The 20th Victim (Women's Murder Club #20)(60)
Nardone sighed and gingerly touched his face with his fingertips.
When he was ready, he said, “Healy was driving. We were looking for a coffee shop when I saw a guy looked like Barkley cross the road, heading to the motel. I was pretty sure it was him, but the picture I have of Barkley, the dude had a beard.”
“Yep. He shaved. Go on.”
“So we pulled in the lot and saw him take the stairs to the second floor and enter room 208. You can see it at the head of the stairs. We parked over there, where we could watch the room, and I called in a sighting of a suspect wanted for questioning, and we requested backup.”
“But he saw you, right?”
“Yeah. He peeks through the curtain, then opens the door, and I see him assessing his next steps. He’s going to either bolt for the elevator at the end of the building. Or he’s going to vault over the railing. Healy and I get out of the car, draw our weapons, and I yell, ‘Stay where you are. Show us your hands.’

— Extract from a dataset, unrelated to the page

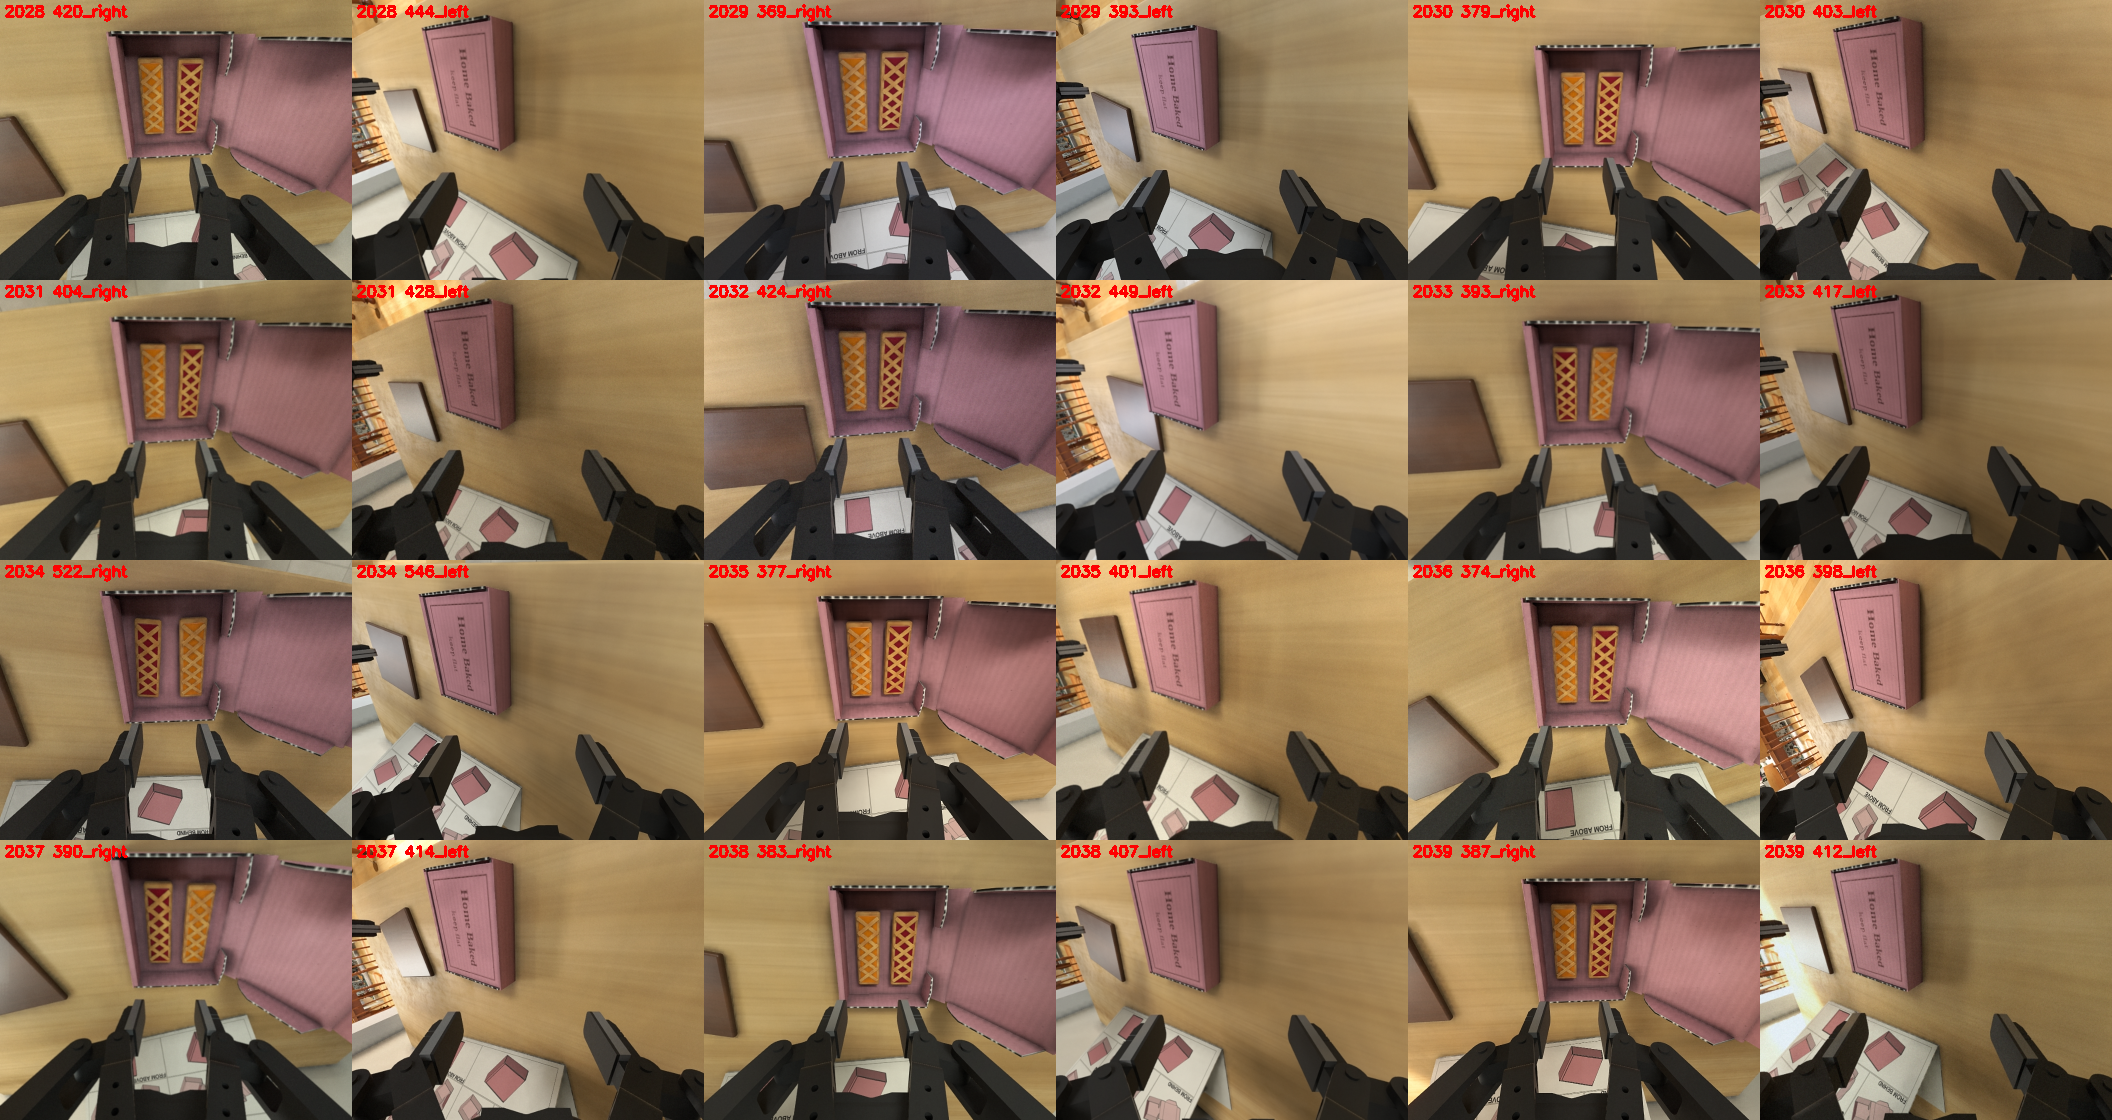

“That’s when the cleaning woman comes out of room 206 and slow-walks her cart along the second-floor walkway, blocking our view of the suspect. She’s wearing earbuds and she’s humming. I can’t see around her, and she doesn’t hear me.”
“And then?”
“And then fucking Barkley lunges, grabs her, and shoves her and her cart down the stairs. I’m in front and she bowls me over. Strike! I fall on top of Healy, who hits his head against the railing. Now all three of us are in a pile, right? Disoriented. Out of breath. The suspect, assumed to be Barkley, grabs Healy out of the pile, pushes him against our car, and yells into his face, ‘I’m the good guy, you dumb shit.’”
“Aw, jeez.”
Nardone swallowed, coughed, and then he continued.
“I’d lost my gun while rolling down the stairs with four or five hundred pounds of people and a cleaning cart on top of me. I hear Barkley gut-punching Healy, who’s grunting and trying to get free of him. Then I see that Barkley has bent Healy over the hood and he’s patting him down, saying, ‘Give me the keys.’
“And then the keys jingle. He’s got them.”
CHAPTER 87
NARDONE WANTED TO tell the story as much as I wanted to hear it, but he was running out of gas.
There were some small plastic bottles of water among the litter of toiletries. I got one from under the cart and brought it back to Nardone.
He thanked me. Sipped from the bottle.
Then he said, “I tried to shove that poor woman off me. But she’s dead weight. Unconscious. By the time I’m out from under her, I find Healy lying in his vomit, bleeding from the side of his head. Our guns are gone. The dude has also stripped off our shoulder mics. I didn’t even feel him do it. But now I’m on my feet, and I see him get into our car and pull out. My phone is in the car.”
“And your badge?”
“I have mine, but he ripped Healy’s off his shirt pocket. I gotta say this, Sergeant, and not as an excuse. We didn’t have a chance. The dude is MMA or something.”
“If it’s Barkley, he’s a Navy SEAL.”
“That explains it.”
“You did your best, Bob.”
Paramedics approached with a gurney. Nardone protested. They insisted. Paramedics won.
Out on the street in this light commercial area, horns blared, hydraulic brakes squealed, uniforms closed a lane and tried to control traffic. If the runaway psycho was Barkley, he had PTSD. Now he had weapons and a badge and a police cruiser. And he thought he was the good guy. The mayhem could set him off.
Conklin came over and said, “I spoke with Cappy.”
McNeil and Chi had been assigned to watch the Barkley house, in hopes that Barkley would need clean underwear and maybe a conjugal visit. But according to them, Barkley hadn’t shown up and Randi had been followed whenever she left it.
I called Brady, told him we needed to move Barkley’s wife, put her in protective custody. He said he’d get a warrant.
I got into our squad car, turned on the radio, checked in with dispatch.
Specialist Hess told me, “Good news, Sergeant. The cruiser was found on San Bruno, near Cliff’s Auto Body. Abandoned, engine left running.”
“Were there guns inside?”
“No guns. No nothing.”
Barkley had given us back the car. Good news. I no longer had to worry about him flipping on the siren and driving at 100 mph to parts unknown.
But that wasn’t enough.
Where was Barkley?
Maybe he was across the street, watching us.
CHAPTER 88
BY TWO THAT afternoon I was settling Randi White Barkley into her safe house in Parkside, which in my humble opinion was several grades above the shack she and Barkley called home.
It had two freshly painted, sunny rooms, comfy furniture, an ocean breeze, and a park only a few blocks away. Barkley Barkley, her large Rottweiler mix, climbed onto a white sofa and fell asleep.
He felt at home, but Randi complained while uniforms secured the windows and checked the door locks. She didn’t know that we had court orders allowing us to set up hidden cameras, bug the landline, and hack into her laptop.
Randi asked, “Is this actually legal?”
“Yes, and again, Randi, it’s for your protection.”